Gross margin was 6.2 percent last year, up 0.4 percentage points from 5.8 percent a year earlier, while operating margin improved by 0.5 percentage points to 3.3 percent from 2.8 percent in 2014. Consolidated revenue totaled NT$1.21 trillion last year, up 19.01 percent from NT$1.01 trillion a year earlier, according to company data.
Cheng said the first half of the year is a slow season for consumer electronics and communication products, and it is difficult to predict the second half’s performance given the uncertain global economy.
He said the firm’s operations will be slow in the first half of this year, while the performance of next quarter might hit a trough due to industry seasonality.
“We forecast revenue this quarter to plunge significantly from last quarter and remain flat next quarter,” he said.
The company said that its non-computing segments, which accounted for 78 percent of last quarter’s sales of NT$411.98 billion, are expected to see a 40 percent to 45 percent quarterly decline in sales this quarter.
Shipments of notebook computers this quarter are to drop by 25 to 30 percent from last quarter, while motherboard and desktop computer shipments are to be flat or fall by 5 percent from a quarter earlier, the company said.

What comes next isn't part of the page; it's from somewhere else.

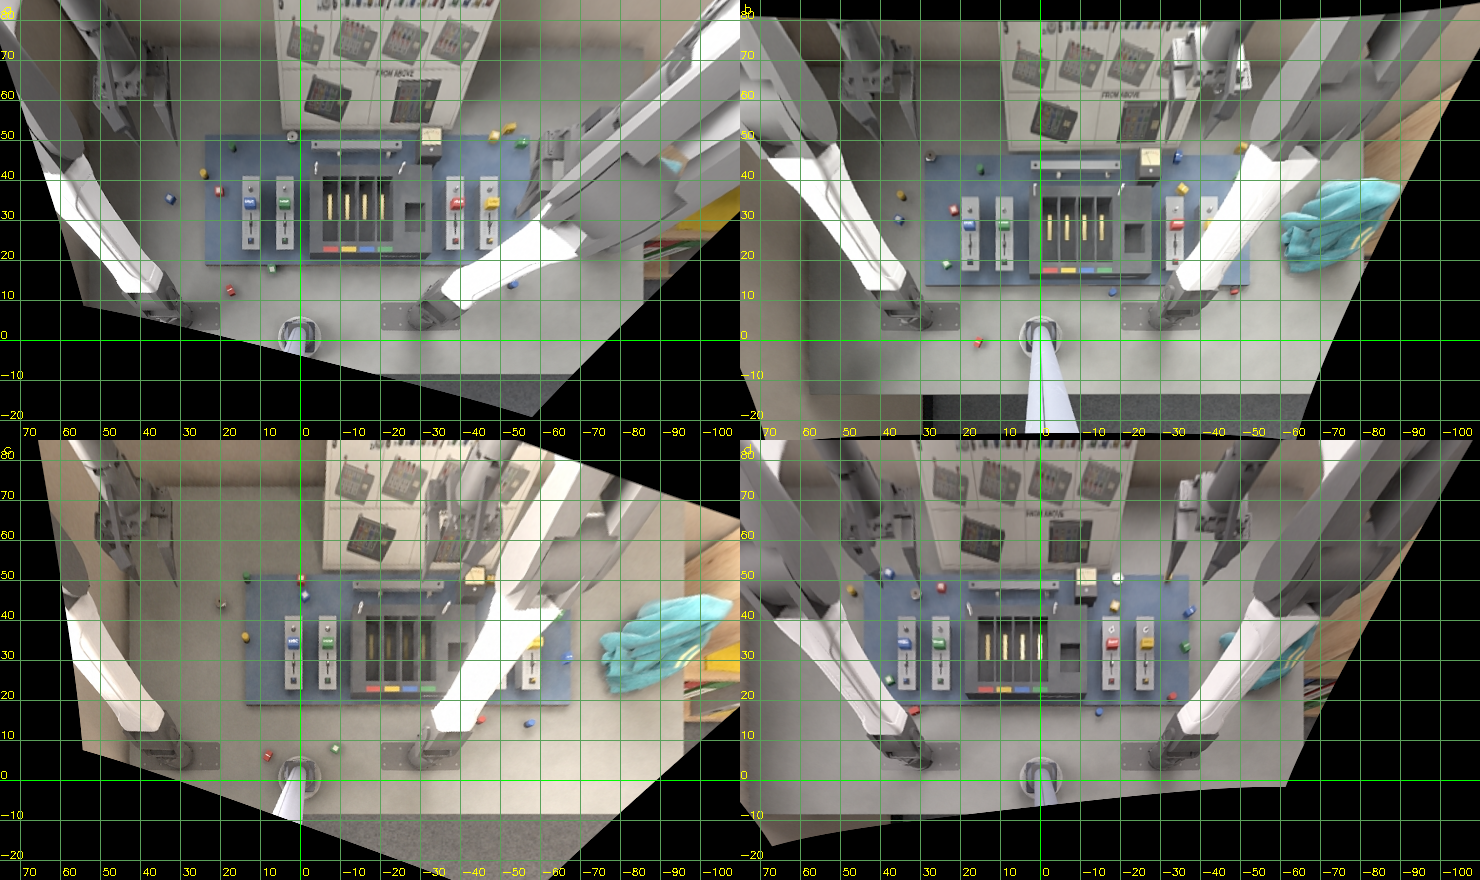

Pegatron chief financial officer Charles Lin (林秋炭) said the company’s capital expenditure is US$300 million this year, with most of the money to be allocated for new facility and equipment purchases in the second half of the year.
The company’s board yesterday approved a proposal to distribute a cash dividend of NT$12.95 billion, or NT$5 per share, based on last year’s earnings of NT$28.87 billion, or NT$9.23 per share.
That translates into a payout ratio of 54.17 percent, lower than the previous year’s 65.7 percent.
The planned cash dividend suggests a dividend yield of 6.15 percent, based on Pegatron’s closing price of NT$81.3 in Taipei trading yesterday.
Separately, Cheng welcomed former minister of finance Lin Chuan’s (林全) appointment as the premier of the Democratic Progressive Party administration, which is to take office on May 20, saying that Lin’s familiarity with Taiwan’s industries will definitely benefit the nation.
Lin is an independent director of the Pegatron board and its subsidiary Castek Holdings Ltd (鎧勝).
“Lin has been serving as Pegatron’s independent board director since we split from Asustek [Computer Inc, 華碩] in 2010 and he has offered insightful advice to us over the past six years,” Cheng said.
He said Pegatron would seek a suitable candidate for independent director with Lin to assume his new post.